When the curaghs came back—one of them towing a large kitchen table that stood itself up on the waves and then turned somersaults in an extraordinary manner—word went round that the ceannuighe (pedlar) was arriving.
He opened his wares on the slip as soon as he landed, and sold a quantity of cheap knives and jewellery to the girls and the younger women. He spoke no Irish, and the bargaining gave immense amusement to the crowd that collected round him.
I was surprised to notice that several women who professed to know no English could make themselves understood without difficulty when it pleased them.
'The rings is too dear at you, sir,' said one girl using the Gaelic construction; 'let you put less money on them and all the girls will be buying.'
After the jewellery' he displayed some cheap religious pictures—abominable oleographs—but I did not see many buyers.
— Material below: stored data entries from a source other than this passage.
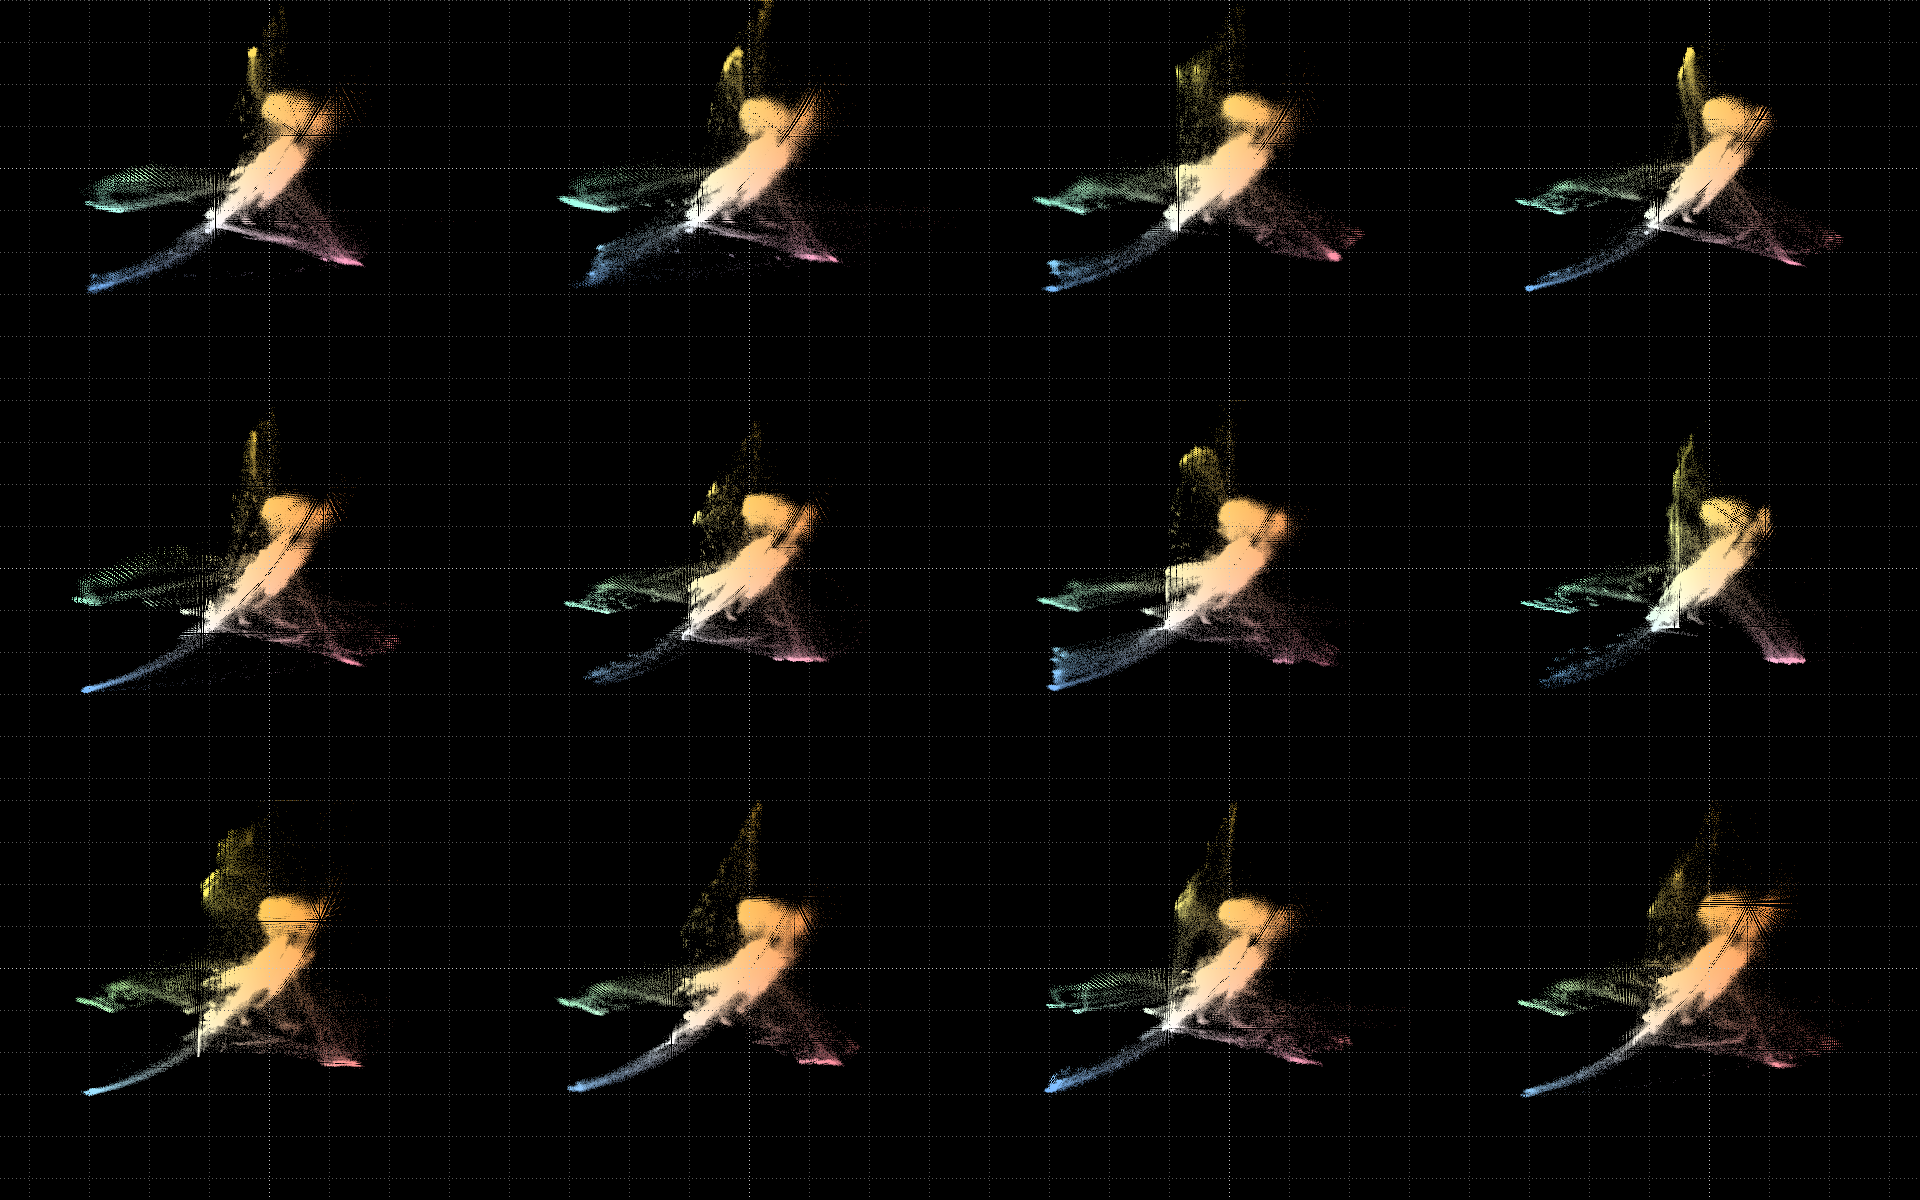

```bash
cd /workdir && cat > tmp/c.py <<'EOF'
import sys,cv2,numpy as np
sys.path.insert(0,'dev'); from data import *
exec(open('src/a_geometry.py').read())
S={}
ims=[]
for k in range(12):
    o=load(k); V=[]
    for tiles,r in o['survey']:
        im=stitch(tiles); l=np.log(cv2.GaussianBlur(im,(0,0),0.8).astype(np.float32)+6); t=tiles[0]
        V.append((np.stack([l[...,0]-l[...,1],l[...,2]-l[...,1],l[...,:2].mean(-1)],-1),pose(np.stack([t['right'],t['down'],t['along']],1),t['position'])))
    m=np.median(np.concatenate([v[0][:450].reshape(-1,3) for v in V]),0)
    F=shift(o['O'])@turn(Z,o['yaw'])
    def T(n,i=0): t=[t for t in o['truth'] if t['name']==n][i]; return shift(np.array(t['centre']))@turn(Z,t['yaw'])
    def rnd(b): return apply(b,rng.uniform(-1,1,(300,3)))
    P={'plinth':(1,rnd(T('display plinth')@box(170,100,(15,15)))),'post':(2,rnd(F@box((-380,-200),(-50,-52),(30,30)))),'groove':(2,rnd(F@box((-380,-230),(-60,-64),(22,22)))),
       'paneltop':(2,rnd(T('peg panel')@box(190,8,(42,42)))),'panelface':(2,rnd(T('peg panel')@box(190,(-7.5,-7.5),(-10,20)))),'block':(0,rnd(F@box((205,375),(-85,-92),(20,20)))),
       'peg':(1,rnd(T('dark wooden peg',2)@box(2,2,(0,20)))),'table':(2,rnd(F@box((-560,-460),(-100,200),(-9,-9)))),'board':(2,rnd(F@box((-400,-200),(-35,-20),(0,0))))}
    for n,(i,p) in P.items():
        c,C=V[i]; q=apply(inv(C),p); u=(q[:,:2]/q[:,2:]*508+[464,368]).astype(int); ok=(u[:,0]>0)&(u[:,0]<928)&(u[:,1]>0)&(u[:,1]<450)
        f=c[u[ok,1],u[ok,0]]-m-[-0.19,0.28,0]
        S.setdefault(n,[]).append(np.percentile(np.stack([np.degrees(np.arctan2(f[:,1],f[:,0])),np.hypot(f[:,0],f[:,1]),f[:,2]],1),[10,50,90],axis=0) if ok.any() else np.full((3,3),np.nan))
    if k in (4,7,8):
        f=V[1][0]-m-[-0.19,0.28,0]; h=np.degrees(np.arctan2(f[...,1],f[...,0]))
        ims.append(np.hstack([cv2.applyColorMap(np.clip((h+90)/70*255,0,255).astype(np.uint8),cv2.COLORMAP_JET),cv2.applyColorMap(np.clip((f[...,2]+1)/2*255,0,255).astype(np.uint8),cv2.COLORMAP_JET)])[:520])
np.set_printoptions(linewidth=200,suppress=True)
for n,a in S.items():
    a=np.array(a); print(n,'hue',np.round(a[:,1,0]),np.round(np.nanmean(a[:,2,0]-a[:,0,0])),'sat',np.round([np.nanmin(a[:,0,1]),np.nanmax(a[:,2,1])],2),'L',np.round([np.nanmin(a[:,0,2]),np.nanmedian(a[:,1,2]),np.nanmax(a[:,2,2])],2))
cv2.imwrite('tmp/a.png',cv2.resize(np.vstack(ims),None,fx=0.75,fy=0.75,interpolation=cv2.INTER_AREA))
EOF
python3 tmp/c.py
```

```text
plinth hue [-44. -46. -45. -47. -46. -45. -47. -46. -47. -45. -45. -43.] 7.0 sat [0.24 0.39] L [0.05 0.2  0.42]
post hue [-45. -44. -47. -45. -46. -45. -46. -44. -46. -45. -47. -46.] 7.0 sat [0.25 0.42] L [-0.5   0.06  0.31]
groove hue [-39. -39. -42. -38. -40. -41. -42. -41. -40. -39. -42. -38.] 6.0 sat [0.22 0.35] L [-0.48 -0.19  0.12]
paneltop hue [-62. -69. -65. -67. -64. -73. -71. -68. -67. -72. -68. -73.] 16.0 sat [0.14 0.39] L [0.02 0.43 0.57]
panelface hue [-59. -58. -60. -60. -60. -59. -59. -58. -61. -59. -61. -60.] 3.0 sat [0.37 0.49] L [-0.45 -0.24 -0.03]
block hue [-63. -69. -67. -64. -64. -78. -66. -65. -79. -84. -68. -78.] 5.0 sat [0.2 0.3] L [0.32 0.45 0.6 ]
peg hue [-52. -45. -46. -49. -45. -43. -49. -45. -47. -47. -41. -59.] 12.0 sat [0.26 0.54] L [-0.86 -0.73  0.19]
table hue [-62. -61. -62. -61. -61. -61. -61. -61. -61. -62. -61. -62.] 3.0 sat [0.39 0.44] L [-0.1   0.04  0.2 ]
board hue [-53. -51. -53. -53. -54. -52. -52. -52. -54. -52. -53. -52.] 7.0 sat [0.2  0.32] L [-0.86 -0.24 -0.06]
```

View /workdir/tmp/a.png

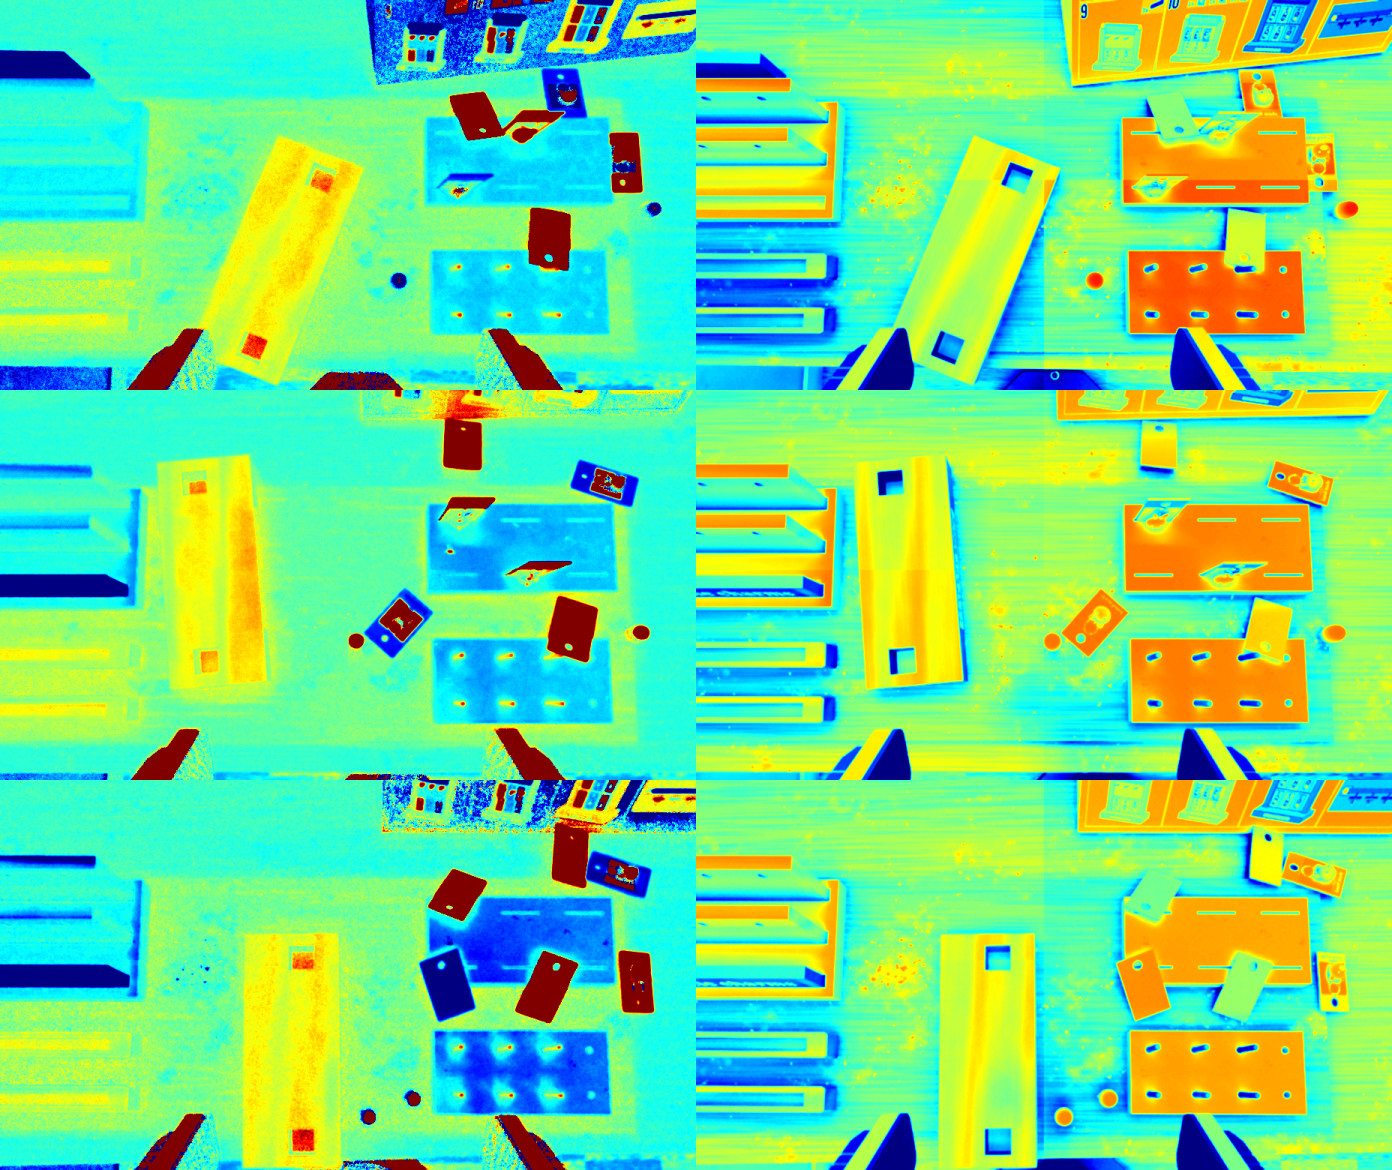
I am told that most of the pedlars who come here are Germans or Poles, but I did not have occasion to speak with this man by himself.
I have come over for a few days to the south island, and, as usual, my voyage was not favourable.
The morning was fine, and seemed to promise one of the peculiarly hushed, pellucid days that occur sometimes before rain in early winter. From the first gleam of dawn the sky was covered with white cloud, and the tranquillity was so complete that every sound seemed to float away by itself across the silence of the bay. Lines of blue smoke were going up in spirals over the village, and further off heavy fragments of rain-cloud were lying on the horizon. We started early in the day, and, although the sea looked calm from a distance, we met a considerable roll coming from the south-west when we got out from the shore.
Near the middle of the sound the man who was rowing in the bow broke his oar-pin, and the proper management of the canoe became a matter of some difficulty. We had only a three-oared curagh, and if the sea had gone much higher we should have run a good deal of danger. Our progress was so slow that clouds came up with a rise in the wind before we reached the shore, and rain began to fall in large single drops. The black curagh working slowly through this world of grey, and the soft hissing of the rain gave me one of the moods in which we realise with immense distress the short moment we have left us to experience all the wonder and beauty of the world.
The approach to the south island is made at a fine sandy beach on the north-west. This interval in the rocks is of great service to the people, but the tract of wet sand with a few hideous fishermen's houses, lately built on it, looks singularly desolate in broken weather.